Au lendemain de l’assassinat de Ntare V, le 29 avril 1972, les tueries visant surtout les intellectuels Bahutu ont aussitôt commencé dans différentes communes de la province de Gitega. Les déplacements ont été écourtés entre Bujumbura et Gitega. Les responsables des services d’Etat ont été les premiers sur la liste des candidats à l’assassinat.
Willy NTAKARUTIMANA
La commune de Nyarusange, détachée de la commune de Gishubi après 1972
Elle se trouve dans la province de Gitega. La CVR y a mené des enquêtes sur le génocide de 1972. Les témoins qui ont parlé à la Commission se souviennent encore du carnage. Certains attendent toujours en vain, les leurs qui ont été convoqués au tribunal. Une situation d’angoisse et de douleur accable encore aujourd’hui les familles des victimes. « Nous nous attendions à ce qu’ils soient tués et jetés dans des fosses communes », racontent d’un des témoins de la CVR.
L’un des anciens fonctionnaires de l’État qui a échappé de justesse à la mort a témoigné.

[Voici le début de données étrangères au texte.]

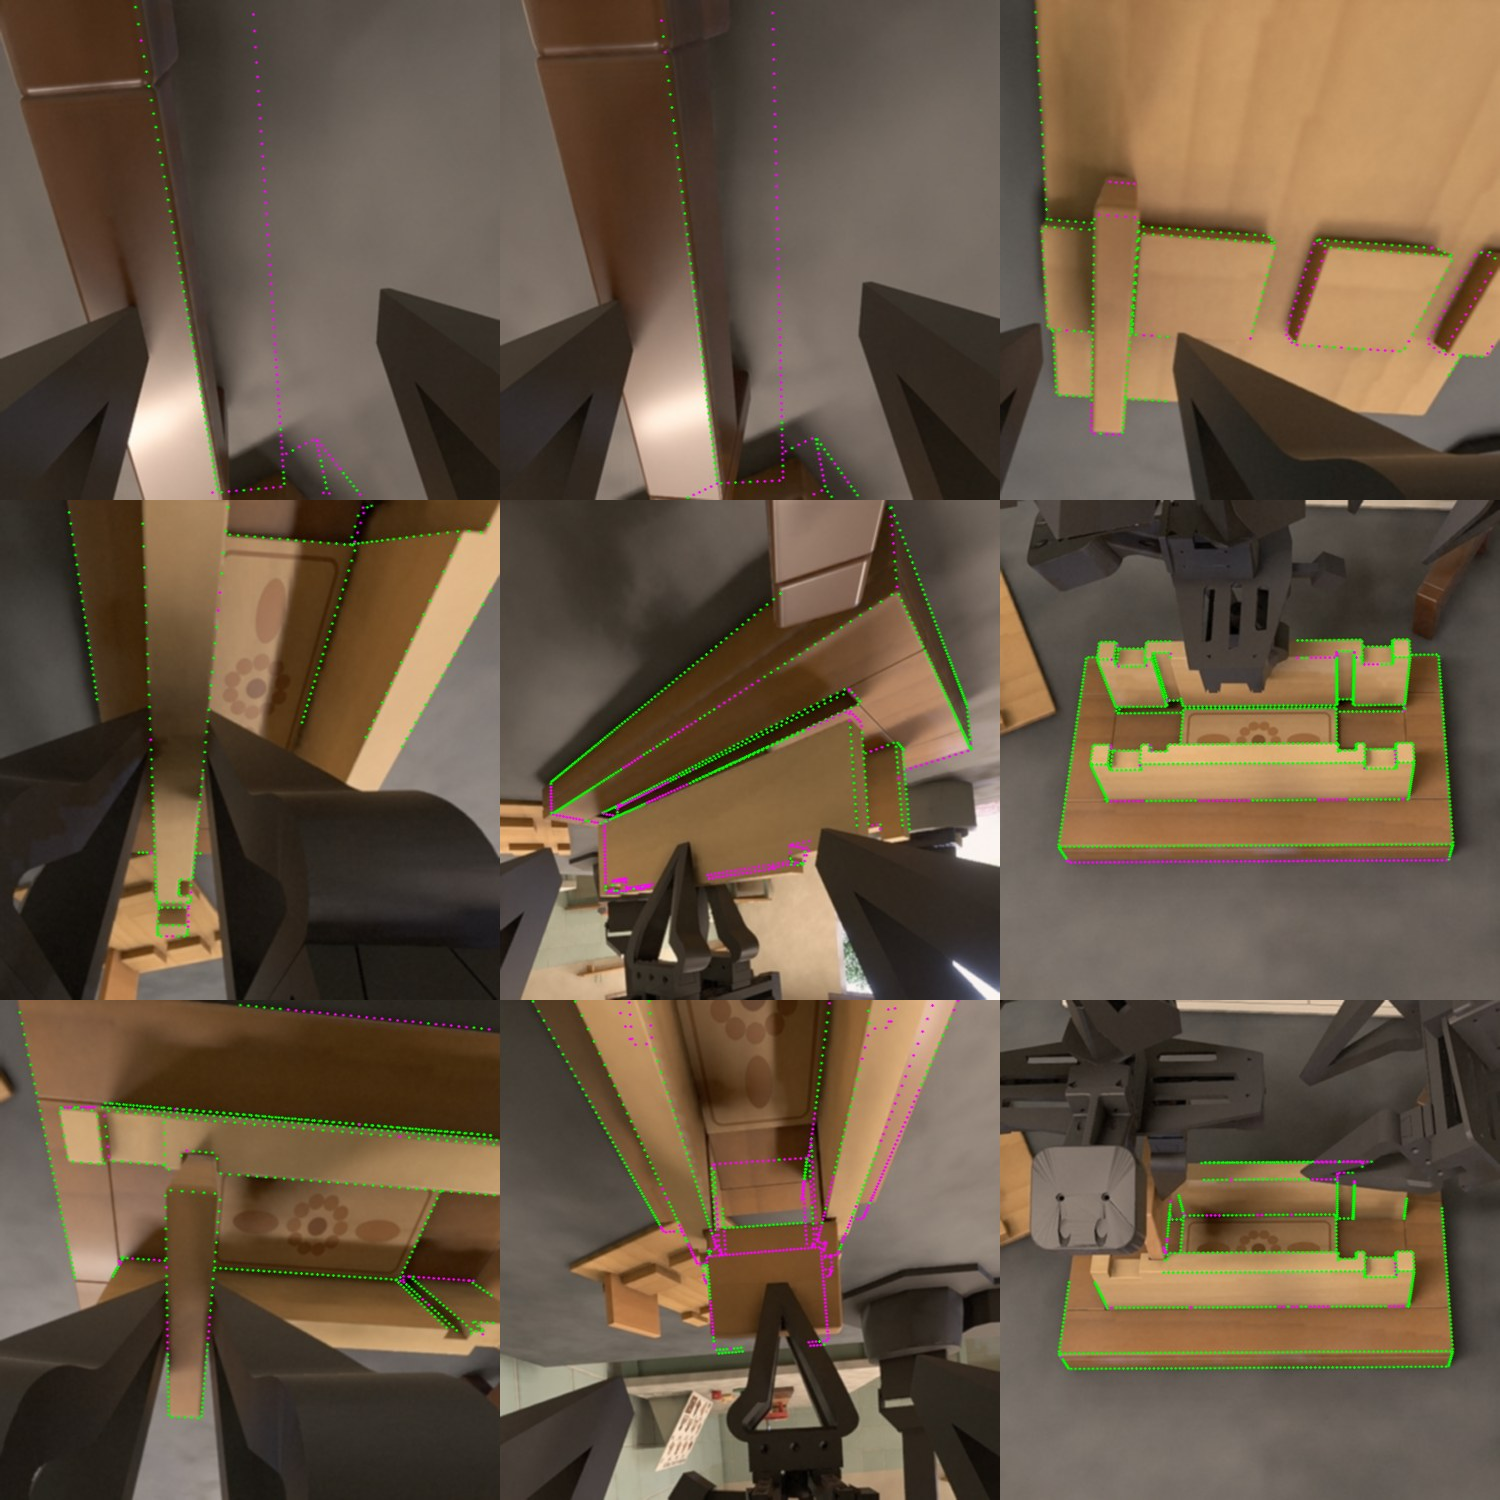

Il est originaire de la sous- colline Ruhama, colline Muhororo, zone Bukoro dans la commune de Nyarusange. Samedi le 29 avril 1972, il s’apprêtait à descendre à Bujumbura. Arrivé à la gare, les transporteurs lui ont dit que le transport entre Bujumbura et Gitega avait été suspendu suite à l’assassinat de Ntare V. Il n’a eu d’autre choix que d’écourter son trajet.
Et les passagers qui allaient prendre le bus à Kibumbu ont été tués à Nyakararo, a déploré le témoin. J’en connais au moins 7. Des victimes étaient arrêtées, certaines sur leurs collines de résidence, d’autres en cours de route, et beaucoup d’autres au service et ailleurs, disent ces témoins.
D’autres se souviennent encore du carnage qui a eu lieu dans la zone Nyabiraba , qui fait toujours partie de la commune de Gishubi, limitrophe de la commune de Gitega et de Makebuko. Au lendemain du déclenchement du génocide de 1972, des témoins ont dit avoir vu des militaires à bord d’un camion allant arrêter un certain Lucien, directeur d’une école primaire à Nyabiraba. Et après, un prêtre du nom de Samandari, un citoyen nommé Jean Ntagunama et un autre appelé Kibuye Pierre qui était Bourgmestre de la commune de Nyabiraba à l’époque.
On arrêtait seulement des Bahutu
Ces arrestations se sont poursuivies même après juillet 1972. Nos témoins donnent encore les noms d’autres fonctionnaires Bahutu. Il s’agit notamment d’un enseignant qui s’appelle Buraduguye et d’autres citoyens comme Butabo Astère, un enseignant ancien parlementaire du parti UPRONA de l’époque du Prince Louis Rwagasore et de son fils séminariste prénommé Venant, un autre enseignant connu sous le nom de Minani, un autre ancien bourgmestre nommé Ntacobigira qui administrait la région de Nyabitanga, un assesseur nommé Baretse, un enseignant prénommé Léon, sans oublier Antoine qui était « garde-marché » de Nyabitanga, et de nombreux autres Bahutu présents autour de la commune de Nyabiraba.
En arrêtant ces victimes, ces militaires, souvent accompagnés d’élus locaux, les accusaient d’être des « Mayi-mulele » qui s’opposaient au régime du Président Micombero. Il fallait alors les emmener pour vérifier si leurs corps ne portaient vraiment pas des incisions « indasago », expliquent nos témoins qui ajoutent que les victimes étaient aussi arrêtées par des gens de la commune de Ryansoro. Elles étaient ensuite rassemblées au bureau communal de Nyabiraba pour être emmenés ailleurs.
Selon les mêmes témoins, à Nyabiraba comme à Gishubi, il n’y a pas de fosses communes des victimes du génocide de 1972. Toutes les victimes étaient emmenées, soit vers la commune de Giheta, soit aux fosses communes situées près de la rivière Ruvubu.